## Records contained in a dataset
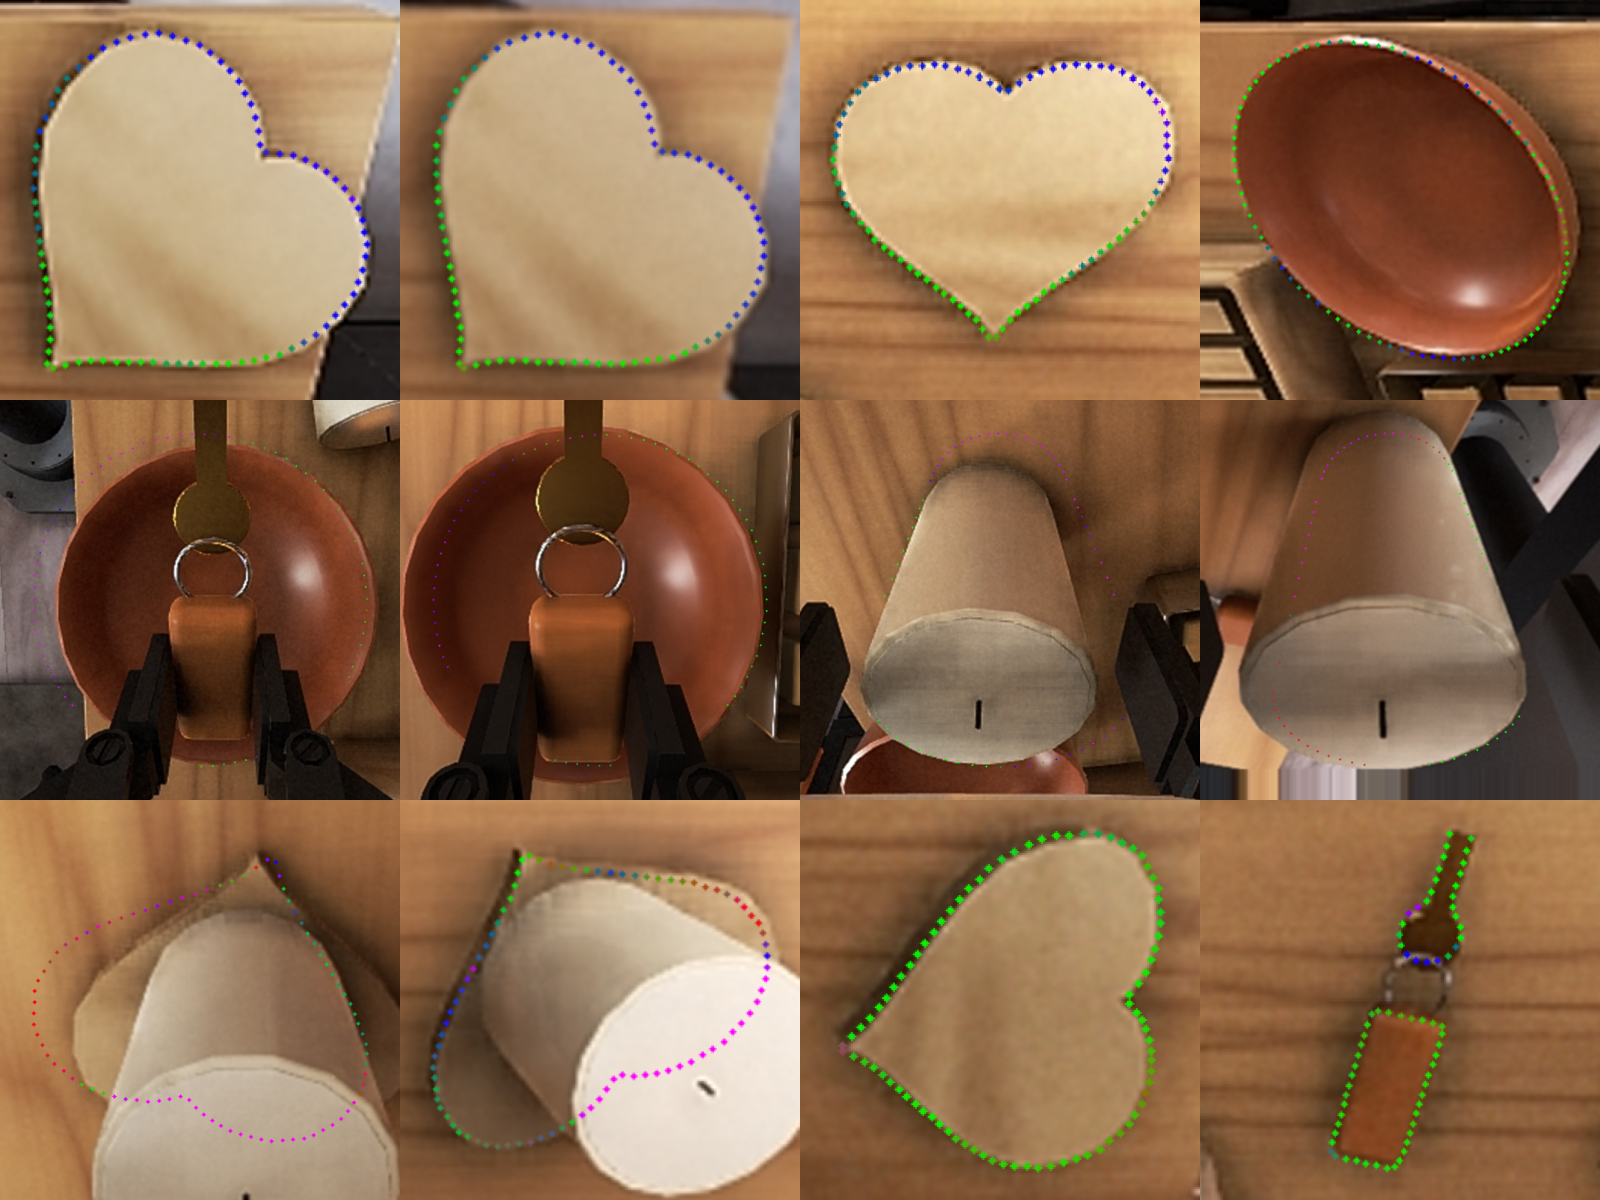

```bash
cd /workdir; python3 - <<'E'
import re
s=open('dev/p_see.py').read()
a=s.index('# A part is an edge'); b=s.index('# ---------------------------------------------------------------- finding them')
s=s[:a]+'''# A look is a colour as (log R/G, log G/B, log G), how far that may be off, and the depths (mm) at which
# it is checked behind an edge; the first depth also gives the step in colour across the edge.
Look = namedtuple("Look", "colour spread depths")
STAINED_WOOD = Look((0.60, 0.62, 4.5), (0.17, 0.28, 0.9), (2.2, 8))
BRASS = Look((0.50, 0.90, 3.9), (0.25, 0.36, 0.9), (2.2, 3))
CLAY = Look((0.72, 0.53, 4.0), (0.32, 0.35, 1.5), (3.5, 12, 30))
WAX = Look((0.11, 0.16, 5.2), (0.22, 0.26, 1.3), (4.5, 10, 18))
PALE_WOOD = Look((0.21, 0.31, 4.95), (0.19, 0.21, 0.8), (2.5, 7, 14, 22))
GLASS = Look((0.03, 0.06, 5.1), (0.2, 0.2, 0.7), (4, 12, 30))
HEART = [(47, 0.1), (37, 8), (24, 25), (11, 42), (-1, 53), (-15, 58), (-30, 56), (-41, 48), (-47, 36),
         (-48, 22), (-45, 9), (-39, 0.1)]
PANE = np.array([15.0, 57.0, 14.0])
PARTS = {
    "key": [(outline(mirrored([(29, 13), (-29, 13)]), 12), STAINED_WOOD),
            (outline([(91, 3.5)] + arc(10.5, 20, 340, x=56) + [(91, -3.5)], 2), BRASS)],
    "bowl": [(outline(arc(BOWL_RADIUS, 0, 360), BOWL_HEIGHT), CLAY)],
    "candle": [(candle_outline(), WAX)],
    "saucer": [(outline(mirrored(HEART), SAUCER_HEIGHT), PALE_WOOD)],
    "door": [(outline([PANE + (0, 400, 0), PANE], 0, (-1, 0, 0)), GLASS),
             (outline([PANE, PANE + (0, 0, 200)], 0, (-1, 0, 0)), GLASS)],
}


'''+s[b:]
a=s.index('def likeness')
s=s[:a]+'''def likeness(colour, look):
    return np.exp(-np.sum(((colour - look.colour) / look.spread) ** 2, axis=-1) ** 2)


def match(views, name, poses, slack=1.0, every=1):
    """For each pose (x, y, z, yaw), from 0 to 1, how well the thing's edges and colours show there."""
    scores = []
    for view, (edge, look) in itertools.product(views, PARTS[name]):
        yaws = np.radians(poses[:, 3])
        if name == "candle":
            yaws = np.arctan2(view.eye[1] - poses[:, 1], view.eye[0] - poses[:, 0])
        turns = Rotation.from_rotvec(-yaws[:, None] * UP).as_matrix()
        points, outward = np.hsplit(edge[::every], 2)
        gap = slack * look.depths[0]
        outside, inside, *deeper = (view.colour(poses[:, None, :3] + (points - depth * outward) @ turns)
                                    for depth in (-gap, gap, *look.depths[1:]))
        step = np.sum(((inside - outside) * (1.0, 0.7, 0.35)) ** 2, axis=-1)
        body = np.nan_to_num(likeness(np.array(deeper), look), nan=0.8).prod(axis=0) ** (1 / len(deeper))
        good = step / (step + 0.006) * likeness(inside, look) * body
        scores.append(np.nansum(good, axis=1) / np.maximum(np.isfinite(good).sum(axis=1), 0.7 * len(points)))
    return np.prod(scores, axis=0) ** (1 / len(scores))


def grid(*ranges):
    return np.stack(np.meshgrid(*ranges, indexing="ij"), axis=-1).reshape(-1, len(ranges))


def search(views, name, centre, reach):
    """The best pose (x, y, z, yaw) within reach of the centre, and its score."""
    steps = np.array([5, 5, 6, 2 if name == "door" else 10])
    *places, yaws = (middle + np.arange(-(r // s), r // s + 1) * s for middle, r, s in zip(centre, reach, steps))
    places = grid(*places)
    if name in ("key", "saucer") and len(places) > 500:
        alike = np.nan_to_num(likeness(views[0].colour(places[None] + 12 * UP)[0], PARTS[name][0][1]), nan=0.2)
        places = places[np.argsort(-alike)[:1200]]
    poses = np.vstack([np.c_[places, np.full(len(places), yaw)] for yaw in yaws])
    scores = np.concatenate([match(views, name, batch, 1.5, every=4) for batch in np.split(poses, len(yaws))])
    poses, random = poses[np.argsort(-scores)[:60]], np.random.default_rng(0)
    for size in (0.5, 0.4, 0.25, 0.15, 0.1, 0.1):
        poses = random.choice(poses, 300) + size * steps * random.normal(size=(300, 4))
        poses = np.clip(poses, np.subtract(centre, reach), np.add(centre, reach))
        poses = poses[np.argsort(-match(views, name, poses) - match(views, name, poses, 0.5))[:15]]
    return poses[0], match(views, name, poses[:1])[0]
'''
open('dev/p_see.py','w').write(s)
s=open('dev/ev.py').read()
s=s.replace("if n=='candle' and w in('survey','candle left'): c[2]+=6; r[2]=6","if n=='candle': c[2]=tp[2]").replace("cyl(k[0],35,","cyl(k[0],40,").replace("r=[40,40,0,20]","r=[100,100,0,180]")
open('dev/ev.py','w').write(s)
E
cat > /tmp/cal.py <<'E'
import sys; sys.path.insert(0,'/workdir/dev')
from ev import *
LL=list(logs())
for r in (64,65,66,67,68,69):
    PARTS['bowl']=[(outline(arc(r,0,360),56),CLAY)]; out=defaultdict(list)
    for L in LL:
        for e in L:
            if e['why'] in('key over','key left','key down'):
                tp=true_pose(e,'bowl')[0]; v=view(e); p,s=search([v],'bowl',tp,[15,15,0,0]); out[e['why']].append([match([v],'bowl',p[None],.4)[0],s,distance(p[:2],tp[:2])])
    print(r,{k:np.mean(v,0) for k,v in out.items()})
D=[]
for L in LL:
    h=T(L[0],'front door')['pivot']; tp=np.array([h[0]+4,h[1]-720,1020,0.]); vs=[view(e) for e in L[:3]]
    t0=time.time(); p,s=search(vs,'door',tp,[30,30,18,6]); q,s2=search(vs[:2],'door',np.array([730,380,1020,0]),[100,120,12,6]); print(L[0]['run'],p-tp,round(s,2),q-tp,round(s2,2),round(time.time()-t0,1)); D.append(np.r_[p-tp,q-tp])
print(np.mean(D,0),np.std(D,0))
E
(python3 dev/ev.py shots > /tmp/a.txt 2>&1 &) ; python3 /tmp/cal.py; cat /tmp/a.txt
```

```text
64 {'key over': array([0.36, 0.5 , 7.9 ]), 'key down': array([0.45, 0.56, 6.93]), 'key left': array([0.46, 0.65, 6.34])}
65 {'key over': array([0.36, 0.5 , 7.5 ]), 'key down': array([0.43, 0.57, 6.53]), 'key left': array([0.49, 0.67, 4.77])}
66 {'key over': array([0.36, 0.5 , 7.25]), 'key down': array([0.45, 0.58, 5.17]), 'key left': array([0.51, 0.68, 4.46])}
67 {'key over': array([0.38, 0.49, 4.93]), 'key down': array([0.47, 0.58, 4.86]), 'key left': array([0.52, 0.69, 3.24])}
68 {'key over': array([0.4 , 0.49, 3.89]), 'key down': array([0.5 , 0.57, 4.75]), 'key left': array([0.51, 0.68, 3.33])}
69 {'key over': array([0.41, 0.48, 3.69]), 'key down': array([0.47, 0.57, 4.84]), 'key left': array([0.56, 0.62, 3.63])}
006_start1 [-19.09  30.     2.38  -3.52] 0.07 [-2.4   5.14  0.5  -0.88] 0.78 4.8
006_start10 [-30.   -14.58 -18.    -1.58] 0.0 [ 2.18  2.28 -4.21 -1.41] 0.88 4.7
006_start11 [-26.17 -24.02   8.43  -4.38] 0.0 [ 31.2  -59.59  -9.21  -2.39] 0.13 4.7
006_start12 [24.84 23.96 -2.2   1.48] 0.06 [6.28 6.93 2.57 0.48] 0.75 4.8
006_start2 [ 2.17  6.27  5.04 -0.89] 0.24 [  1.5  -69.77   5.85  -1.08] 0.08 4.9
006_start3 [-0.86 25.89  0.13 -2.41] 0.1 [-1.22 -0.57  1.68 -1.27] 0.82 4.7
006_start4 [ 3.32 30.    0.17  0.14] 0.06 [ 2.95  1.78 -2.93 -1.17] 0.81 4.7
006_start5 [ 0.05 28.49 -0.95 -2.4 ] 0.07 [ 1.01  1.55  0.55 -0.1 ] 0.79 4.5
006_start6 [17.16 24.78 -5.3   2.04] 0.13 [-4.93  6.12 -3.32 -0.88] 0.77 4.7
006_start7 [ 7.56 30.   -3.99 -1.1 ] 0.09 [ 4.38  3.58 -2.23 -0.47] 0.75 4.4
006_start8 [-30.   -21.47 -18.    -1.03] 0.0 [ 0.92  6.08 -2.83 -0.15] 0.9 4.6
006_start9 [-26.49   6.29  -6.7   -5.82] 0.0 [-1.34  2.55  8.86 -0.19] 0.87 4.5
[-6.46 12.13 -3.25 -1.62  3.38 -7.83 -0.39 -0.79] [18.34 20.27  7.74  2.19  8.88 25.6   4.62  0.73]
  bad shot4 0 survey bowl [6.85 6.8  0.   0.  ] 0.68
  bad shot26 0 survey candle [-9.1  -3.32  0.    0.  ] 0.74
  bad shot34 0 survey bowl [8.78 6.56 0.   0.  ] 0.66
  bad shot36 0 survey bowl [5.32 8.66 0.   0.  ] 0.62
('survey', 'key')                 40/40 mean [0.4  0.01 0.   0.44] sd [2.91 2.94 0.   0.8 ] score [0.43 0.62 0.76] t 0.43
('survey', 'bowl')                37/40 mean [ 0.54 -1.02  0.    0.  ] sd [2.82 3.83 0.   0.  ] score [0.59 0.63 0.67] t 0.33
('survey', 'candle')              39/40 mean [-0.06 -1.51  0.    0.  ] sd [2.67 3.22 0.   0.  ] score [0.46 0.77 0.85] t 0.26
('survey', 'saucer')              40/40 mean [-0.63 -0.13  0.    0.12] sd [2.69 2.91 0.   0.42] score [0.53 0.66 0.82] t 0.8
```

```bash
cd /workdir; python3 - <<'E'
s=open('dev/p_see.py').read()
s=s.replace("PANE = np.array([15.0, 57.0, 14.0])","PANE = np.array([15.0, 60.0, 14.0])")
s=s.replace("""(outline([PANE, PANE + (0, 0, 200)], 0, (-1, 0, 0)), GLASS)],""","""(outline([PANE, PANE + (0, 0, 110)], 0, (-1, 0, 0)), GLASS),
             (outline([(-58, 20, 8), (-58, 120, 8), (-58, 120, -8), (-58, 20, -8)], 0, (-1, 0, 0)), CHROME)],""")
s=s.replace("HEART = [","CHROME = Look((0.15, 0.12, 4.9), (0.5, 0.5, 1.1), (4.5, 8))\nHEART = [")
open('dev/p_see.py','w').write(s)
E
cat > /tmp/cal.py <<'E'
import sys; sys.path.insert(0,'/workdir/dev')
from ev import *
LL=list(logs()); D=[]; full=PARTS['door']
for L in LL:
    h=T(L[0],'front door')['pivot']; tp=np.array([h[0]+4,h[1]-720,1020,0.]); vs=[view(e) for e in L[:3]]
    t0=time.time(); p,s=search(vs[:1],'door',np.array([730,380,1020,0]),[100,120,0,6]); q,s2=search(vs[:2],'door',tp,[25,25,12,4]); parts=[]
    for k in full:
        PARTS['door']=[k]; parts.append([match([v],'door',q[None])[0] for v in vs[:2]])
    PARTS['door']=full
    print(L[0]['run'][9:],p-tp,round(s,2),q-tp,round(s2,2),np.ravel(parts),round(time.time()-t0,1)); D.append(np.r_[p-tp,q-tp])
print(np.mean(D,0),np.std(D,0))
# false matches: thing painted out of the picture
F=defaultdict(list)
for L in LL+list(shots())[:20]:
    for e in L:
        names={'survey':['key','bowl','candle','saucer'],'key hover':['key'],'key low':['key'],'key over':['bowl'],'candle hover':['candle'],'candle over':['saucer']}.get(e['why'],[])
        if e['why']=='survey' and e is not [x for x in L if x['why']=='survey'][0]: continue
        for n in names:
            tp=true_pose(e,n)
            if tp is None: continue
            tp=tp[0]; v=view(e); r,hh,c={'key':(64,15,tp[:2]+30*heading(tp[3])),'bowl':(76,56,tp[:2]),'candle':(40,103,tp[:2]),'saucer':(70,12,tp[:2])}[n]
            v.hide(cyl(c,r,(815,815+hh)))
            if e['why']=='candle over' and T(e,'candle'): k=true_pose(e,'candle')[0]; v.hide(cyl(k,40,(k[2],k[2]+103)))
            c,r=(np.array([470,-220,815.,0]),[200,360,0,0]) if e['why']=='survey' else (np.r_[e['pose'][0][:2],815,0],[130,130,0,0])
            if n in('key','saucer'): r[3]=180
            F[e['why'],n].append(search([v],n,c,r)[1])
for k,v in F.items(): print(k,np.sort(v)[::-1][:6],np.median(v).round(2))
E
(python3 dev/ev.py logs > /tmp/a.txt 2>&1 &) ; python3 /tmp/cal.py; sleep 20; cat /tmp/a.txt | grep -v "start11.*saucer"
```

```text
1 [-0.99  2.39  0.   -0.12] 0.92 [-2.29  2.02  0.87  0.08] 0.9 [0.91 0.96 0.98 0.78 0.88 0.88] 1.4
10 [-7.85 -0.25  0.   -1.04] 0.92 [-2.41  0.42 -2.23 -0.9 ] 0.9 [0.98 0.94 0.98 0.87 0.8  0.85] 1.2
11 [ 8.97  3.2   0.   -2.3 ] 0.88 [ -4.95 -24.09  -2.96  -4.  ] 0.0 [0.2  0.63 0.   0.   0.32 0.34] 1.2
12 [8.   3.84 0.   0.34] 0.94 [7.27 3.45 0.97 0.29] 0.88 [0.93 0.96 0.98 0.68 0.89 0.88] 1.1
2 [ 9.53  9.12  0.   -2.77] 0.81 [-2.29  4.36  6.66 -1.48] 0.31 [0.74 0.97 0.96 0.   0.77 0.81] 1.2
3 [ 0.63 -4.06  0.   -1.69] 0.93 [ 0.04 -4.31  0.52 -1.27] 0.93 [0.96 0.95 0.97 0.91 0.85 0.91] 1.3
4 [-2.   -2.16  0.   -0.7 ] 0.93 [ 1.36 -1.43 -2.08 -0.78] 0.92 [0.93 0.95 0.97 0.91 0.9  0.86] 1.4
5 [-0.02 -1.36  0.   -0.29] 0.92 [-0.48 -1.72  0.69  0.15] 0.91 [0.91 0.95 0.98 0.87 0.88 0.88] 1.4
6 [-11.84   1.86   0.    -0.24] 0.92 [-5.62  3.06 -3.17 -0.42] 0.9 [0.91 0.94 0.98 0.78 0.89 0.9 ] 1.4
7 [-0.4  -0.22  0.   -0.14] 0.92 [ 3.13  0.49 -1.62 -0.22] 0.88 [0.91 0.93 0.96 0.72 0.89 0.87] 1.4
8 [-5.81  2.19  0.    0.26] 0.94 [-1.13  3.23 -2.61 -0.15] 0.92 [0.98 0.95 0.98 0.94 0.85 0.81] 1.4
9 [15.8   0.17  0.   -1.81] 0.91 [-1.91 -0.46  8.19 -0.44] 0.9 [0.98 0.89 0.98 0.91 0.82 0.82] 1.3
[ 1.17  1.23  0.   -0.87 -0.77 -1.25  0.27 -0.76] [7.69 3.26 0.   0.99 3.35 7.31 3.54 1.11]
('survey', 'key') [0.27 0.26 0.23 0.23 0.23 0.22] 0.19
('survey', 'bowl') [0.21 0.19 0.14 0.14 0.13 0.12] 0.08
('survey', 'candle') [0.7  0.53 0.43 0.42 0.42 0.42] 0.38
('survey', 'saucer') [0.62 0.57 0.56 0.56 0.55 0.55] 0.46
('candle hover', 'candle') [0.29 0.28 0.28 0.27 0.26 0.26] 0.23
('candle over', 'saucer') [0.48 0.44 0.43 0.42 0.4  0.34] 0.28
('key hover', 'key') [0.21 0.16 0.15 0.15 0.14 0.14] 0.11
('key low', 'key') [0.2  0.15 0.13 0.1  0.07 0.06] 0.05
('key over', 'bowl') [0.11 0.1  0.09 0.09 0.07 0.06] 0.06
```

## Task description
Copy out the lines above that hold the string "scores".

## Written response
    scores = []
        scores.append(np.nansum(good, axis=1) / np.maximum(np.isfinite(good).sum(axis=1), 0.7 * len(points)))
    return np.prod(scores, axis=0) ** (1 / len(scores))
    scores = np.concatenate([match(views, name, batch, 1.5, every=4) for batch in np.split(poses, len(yaws))])
    poses, random = poses[np.argsort(-scores)[:60]], np.random.default_rng(0)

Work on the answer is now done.